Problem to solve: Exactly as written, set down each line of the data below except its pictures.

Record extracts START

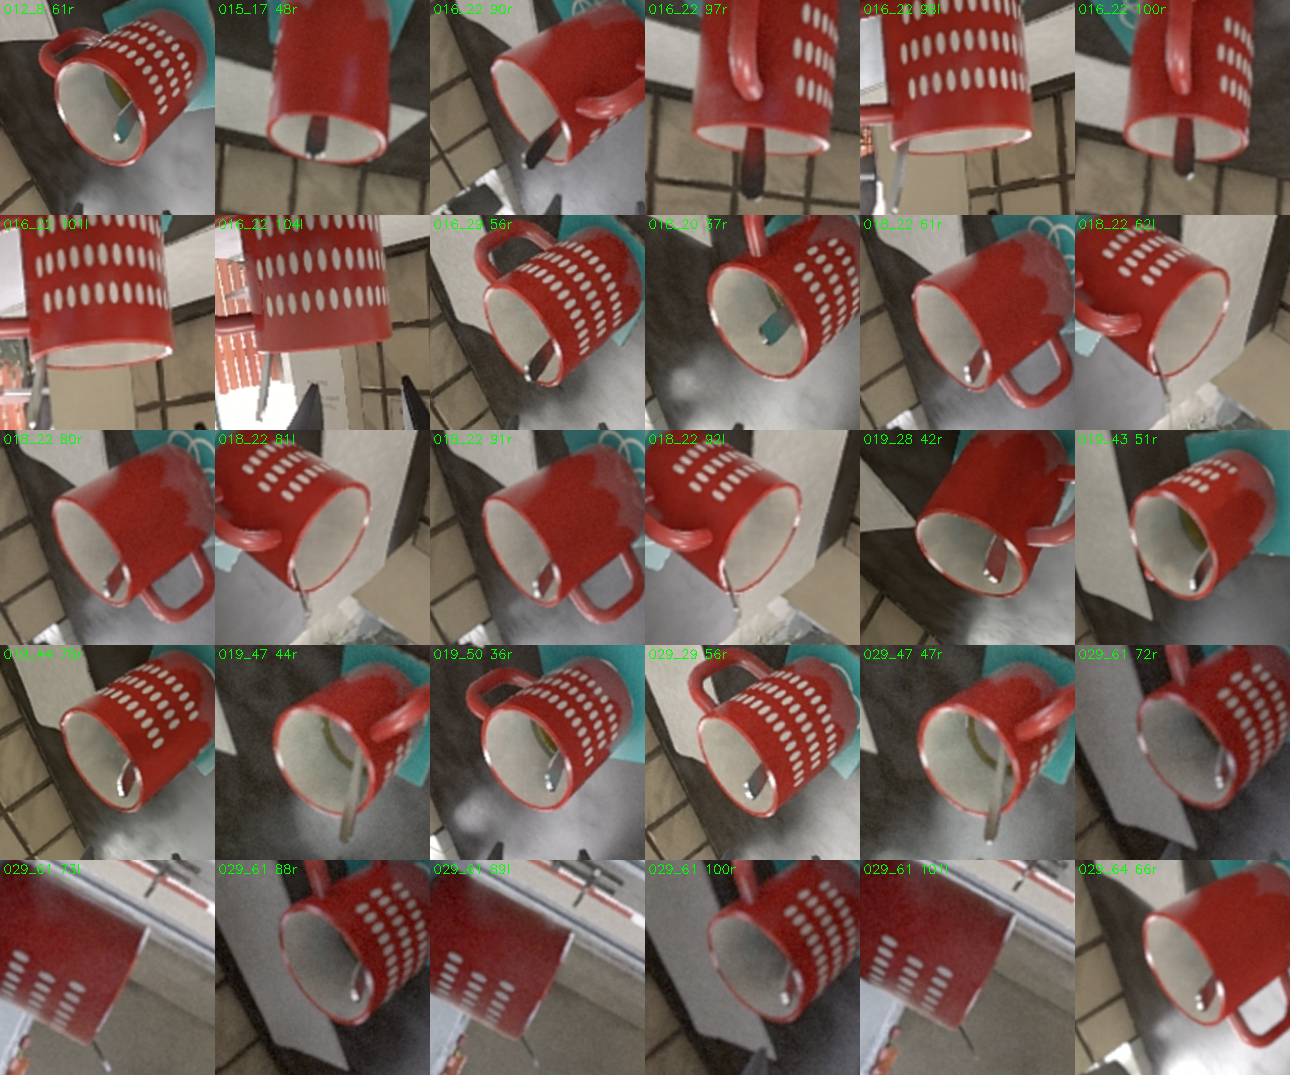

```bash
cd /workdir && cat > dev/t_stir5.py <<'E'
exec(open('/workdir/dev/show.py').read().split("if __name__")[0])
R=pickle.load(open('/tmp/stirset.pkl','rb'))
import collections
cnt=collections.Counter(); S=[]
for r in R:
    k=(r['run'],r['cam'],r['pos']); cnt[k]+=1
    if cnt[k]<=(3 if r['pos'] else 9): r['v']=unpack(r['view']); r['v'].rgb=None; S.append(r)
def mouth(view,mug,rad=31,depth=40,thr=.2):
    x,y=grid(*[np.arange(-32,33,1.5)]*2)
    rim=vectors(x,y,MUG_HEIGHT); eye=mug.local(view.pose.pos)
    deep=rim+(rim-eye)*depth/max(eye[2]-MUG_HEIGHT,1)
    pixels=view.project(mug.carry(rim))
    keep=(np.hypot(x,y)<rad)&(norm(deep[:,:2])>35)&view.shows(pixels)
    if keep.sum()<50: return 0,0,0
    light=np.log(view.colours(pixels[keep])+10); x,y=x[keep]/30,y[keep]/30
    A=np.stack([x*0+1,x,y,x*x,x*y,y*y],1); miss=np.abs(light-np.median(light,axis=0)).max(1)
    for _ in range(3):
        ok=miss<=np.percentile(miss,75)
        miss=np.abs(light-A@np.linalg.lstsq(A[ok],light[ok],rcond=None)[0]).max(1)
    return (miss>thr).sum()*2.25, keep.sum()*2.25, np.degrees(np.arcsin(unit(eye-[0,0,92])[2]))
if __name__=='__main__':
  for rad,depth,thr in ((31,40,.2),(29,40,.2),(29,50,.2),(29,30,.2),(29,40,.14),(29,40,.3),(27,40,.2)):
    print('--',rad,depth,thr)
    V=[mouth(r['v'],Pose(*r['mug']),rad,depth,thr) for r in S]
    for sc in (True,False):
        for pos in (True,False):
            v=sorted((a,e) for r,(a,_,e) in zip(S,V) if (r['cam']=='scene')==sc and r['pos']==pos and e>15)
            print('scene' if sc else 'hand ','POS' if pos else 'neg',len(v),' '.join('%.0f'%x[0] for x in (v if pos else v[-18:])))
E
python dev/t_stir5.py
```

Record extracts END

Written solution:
```bash
cd /workdir && cat > dev/t_stir5.py <<'E'
exec(open('/workdir/dev/show.py').read().split("if __name__")[0])
R=pickle.load(open('/tmp/stirset.pkl','rb'))
import collections
cnt=collections.Counter(); S=[]
for r in R:
    k=(r['run'],r['cam'],r['pos']); cnt[k]+=1
    if cnt[k]<=(3 if r['pos'] else 9): r['v']=unpack(r['view']); r['v'].rgb=None; S.append(r)
def mouth(view,mug,rad=31,depth=40,thr=.2):
    x,y=grid(*[np.arange(-32,33,1.5)]*2)
    rim=vectors(x,y,MUG_HEIGHT); eye=mug.local(view.pose.pos)
    deep=rim+(rim-eye)*depth/max(eye[2]-MUG_HEIGHT,1)
    pixels=view.project(mug.carry(rim))
    keep=(np.hypot(x,y)<rad)&(norm(deep[:,:2])>35)&view.shows(pixels)
    if keep.sum()<50: return 0,0,0
    light=np.log(view.colours(pixels[keep])+10); x,y=x[keep]/30,y[keep]/30
    A=np.stack([x*0+1,x,y,x*x,x*y,y*y],1); miss=np.abs(light-np.median(light,axis=0)).max(1)
    for _ in range(3):
        ok=miss<=np.percentile(miss,75)
        miss=np.abs(light-A@np.linalg.lstsq(A[ok],light[ok],rcond=None)[0]).max(1)
    return (miss>thr).sum()*2.25, keep.sum()*2.25, np.degrees(np.arcsin(unit(eye-[0,0,92])[2]))
if __name__=='__main__':
  for rad,depth,thr in ((31,40,.2),(29,40,.2),(29,50,.2),(29,30,.2),(29,40,.14),(29,40,.3),(27,40,.2)):
    print('--',rad,depth,thr)
    V=[mouth(r['v'],Pose(*r['mug']),rad,depth,thr) for r in S]
    for sc in (True,False):
        for pos in (True,False):
            v=sorted((a,e) for r,(a,_,e) in zip(S,V) if (r['cam']=='scene')==sc and r['pos']==pos and e>15)
            print('scene' if sc else 'hand ','POS' if pos else 'neg',len(v),' '.join('%.0f'%x[0] for x in (v if pos else v[-18:])))
E
python dev/t_stir5.py
```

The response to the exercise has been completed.